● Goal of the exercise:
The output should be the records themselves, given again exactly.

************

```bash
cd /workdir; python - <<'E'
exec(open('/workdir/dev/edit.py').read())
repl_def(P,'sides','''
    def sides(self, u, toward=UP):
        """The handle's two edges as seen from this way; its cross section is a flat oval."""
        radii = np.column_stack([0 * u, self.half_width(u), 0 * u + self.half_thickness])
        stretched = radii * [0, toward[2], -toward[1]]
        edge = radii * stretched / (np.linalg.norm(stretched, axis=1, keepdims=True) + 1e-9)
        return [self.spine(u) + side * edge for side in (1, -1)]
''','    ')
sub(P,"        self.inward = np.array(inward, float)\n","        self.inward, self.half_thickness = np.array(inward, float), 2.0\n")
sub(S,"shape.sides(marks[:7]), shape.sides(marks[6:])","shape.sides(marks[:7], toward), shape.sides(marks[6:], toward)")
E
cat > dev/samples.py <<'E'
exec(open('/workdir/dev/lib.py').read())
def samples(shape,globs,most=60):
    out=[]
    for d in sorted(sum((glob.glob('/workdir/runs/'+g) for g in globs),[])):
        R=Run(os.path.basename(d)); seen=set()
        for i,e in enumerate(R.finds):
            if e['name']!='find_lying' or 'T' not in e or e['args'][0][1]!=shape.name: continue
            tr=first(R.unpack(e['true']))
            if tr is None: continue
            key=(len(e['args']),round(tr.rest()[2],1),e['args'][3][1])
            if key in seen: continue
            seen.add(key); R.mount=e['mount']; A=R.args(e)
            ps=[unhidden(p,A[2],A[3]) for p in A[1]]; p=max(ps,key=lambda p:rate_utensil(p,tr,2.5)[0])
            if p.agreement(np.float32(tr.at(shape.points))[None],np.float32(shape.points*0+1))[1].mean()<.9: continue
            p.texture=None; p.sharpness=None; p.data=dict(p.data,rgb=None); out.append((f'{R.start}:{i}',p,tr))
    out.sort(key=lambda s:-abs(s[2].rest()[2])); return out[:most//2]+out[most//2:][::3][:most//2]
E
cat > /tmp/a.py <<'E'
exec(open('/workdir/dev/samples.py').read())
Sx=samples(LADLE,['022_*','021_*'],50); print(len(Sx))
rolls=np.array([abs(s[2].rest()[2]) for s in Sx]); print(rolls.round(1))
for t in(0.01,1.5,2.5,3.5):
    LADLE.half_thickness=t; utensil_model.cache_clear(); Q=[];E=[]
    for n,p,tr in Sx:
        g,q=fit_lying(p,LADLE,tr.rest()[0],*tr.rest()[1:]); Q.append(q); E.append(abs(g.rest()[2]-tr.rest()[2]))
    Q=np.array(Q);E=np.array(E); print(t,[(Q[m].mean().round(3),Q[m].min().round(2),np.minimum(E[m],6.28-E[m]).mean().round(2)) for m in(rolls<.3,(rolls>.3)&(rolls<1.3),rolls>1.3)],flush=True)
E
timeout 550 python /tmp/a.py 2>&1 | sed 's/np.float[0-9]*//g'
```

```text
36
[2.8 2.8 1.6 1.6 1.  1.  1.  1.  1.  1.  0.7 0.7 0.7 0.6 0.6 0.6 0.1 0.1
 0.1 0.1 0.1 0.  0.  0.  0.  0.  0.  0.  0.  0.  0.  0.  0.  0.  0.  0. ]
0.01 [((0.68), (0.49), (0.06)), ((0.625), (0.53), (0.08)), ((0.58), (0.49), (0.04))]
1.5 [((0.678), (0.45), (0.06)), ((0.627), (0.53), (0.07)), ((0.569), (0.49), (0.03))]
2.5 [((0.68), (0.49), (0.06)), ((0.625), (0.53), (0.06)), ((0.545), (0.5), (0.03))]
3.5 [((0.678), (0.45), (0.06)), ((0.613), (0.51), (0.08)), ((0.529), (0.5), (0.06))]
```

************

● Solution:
```bash
cd /workdir; python - <<'E'
exec(open('/workdir/dev/edit.py').read())
repl_def(P,'sides','''
    def sides(self, u, toward=UP):
        """The handle's two edges as seen from this way; its cross section is a flat oval."""
        radii = np.column_stack([0 * u, self.half_width(u), 0 * u + self.half_thickness])
        stretched = radii * [0, toward[2], -toward[1]]
        edge = radii * stretched / (np.linalg.norm(stretched, axis=1, keepdims=True) + 1e-9)
        return [self.spine(u) + side * edge for side in (1, -1)]
''','    ')
sub(P,"        self.inward = np.array(inward, float)\n","        self.inward, self.half_thickness = np.array(inward, float), 2.0\n")
sub(S,"shape.sides(marks[:7]), shape.sides(marks[6:])","shape.sides(marks[:7], toward), shape.sides(marks[6:], toward)")
E
cat > dev/samples.py <<'E'
exec(open('/workdir/dev/lib.py').read())
def samples(shape,globs,most=60):
    out=[]
    for d in sorted(sum((glob.glob('/workdir/runs/'+g) for g in globs),[])):
        R=Run(os.path.basename(d)); seen=set()
        for i,e in enumerate(R.finds):
            if e['name']!='find_lying' or 'T' not in e or e['args'][0][1]!=shape.name: continue
            tr=first(R.unpack(e['true']))
            if tr is None: continue
            key=(len(e['args']),round(tr.rest()[2],1),e['args'][3][1])
            if key in seen: continue
            seen.add(key); R.mount=e['mount']; A=R.args(e)
            ps=[unhidden(p,A[2],A[3]) for p in A[1]]; p=max(ps,key=lambda p:rate_utensil(p,tr,2.5)[0])
            if p.agreement(np.float32(tr.at(shape.points))[None],np.float32(shape.points*0+1))[1].mean()<.9: continue
            p.texture=None; p.sharpness=None; p.data=dict(p.data,rgb=None); out.append((f'{R.start}:{i}',p,tr))
    out.sort(key=lambda s:-abs(s[2].rest()[2])); return out[:most//2]+out[most//2:][::3][:most//2]
E
cat > /tmp/a.py <<'E'
exec(open('/workdir/dev/samples.py').read())
Sx=samples(LADLE,['022_*','021_*'],50); print(len(Sx))
rolls=np.array([abs(s[2].rest()[2]) for s in Sx]); print(rolls.round(1))
for t in(0.01,1.5,2.5,3.5):
    LADLE.half_thickness=t; utensil_model.cache_clear(); Q=[];E=[]
    for n,p,tr in Sx:
        g,q=fit_lying(p,LADLE,tr.rest()[0],*tr.rest()[1:]); Q.append(q); E.append(abs(g.rest()[2]-tr.rest()[2]))
    Q=np.array(Q);E=np.array(E); print(t,[(Q[m].mean().round(3),Q[m].min().round(2),np.minimum(E[m],6.28-E[m]).mean().round(2)) for m in(rolls<.3,(rolls>.3)&(rolls<1.3),rolls>1.3)],flush=True)
E
timeout 550 python /tmp/a.py 2>&1 | sed 's/np.float[0-9]*//g'
```

```text
36
[2.8 2.8 1.6 1.6 1.  1.  1.  1.  1.  1.  0.7 0.7 0.7 0.6 0.6 0.6 0.1 0.1
 0.1 0.1 0.1 0.  0.  0.  0.  0.  0.  0.  0.  0.  0.  0.  0.  0.  0.  0. ]
0.01 [((0.68), (0.49), (0.06)), ((0.625), (0.53), (0.08)), ((0.58), (0.49), (0.04))]
1.5 [((0.678), (0.45), (0.06)), ((0.627), (0.53), (0.07)), ((0.569), (0.49), (0.03))]
2.5 [((0.68), (0.49), (0.06)), ((0.625), (0.53), (0.06)), ((0.545), (0.5), (0.03))]
3.5 [((0.678), (0.45), (0.06)), ((0.613), (0.51), (0.08)), ((0.529), (0.5), (0.06))]
```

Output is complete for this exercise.